Step-by-step explanation
Let Stacy's speed be x.
Let Eric's speed be y.
Stacy travels 4 mph less than 2 times as fast as Eric. This means that:
x = 2y - 4 ____(1)
After 6 hours, they are 222 miles apart. This means that:
Stacy's distance = d miles
Eric's distance = (d - 222) miles
Speed is given as distance divided by time.
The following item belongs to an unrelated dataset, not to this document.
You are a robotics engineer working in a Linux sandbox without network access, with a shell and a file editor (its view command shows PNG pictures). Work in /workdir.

So, for Stacy, after 6 hours:
x = d / 6
=> d = 6x
and
For Eric:
y = (d - 222) / 6
Cross multiply:
6y = d - 222
d = 6y + 222
Equate the two d's:
6x = 6y + 222
=> 6x - 6y = 238 ___(2)
We now have two simultaneous equations:
x = 2y - 4 ____(1)
6x - 6y = 222 ___(2)
Put (1) in (2):
6(2y - 4) - 6y = 222
12y - 24 - 6y = 222
6y - 24 = 222
Collect like terms:
6y = 222 + 24
6y = 246
y = 246 / 6
y = 41 mph
Recall that:
x = 2y - 4
x = 2(41) - 4
x = 82 - 4
x = 78 mph
So, Stacy's speed is 78 mph and Eric's speed is 41 mph.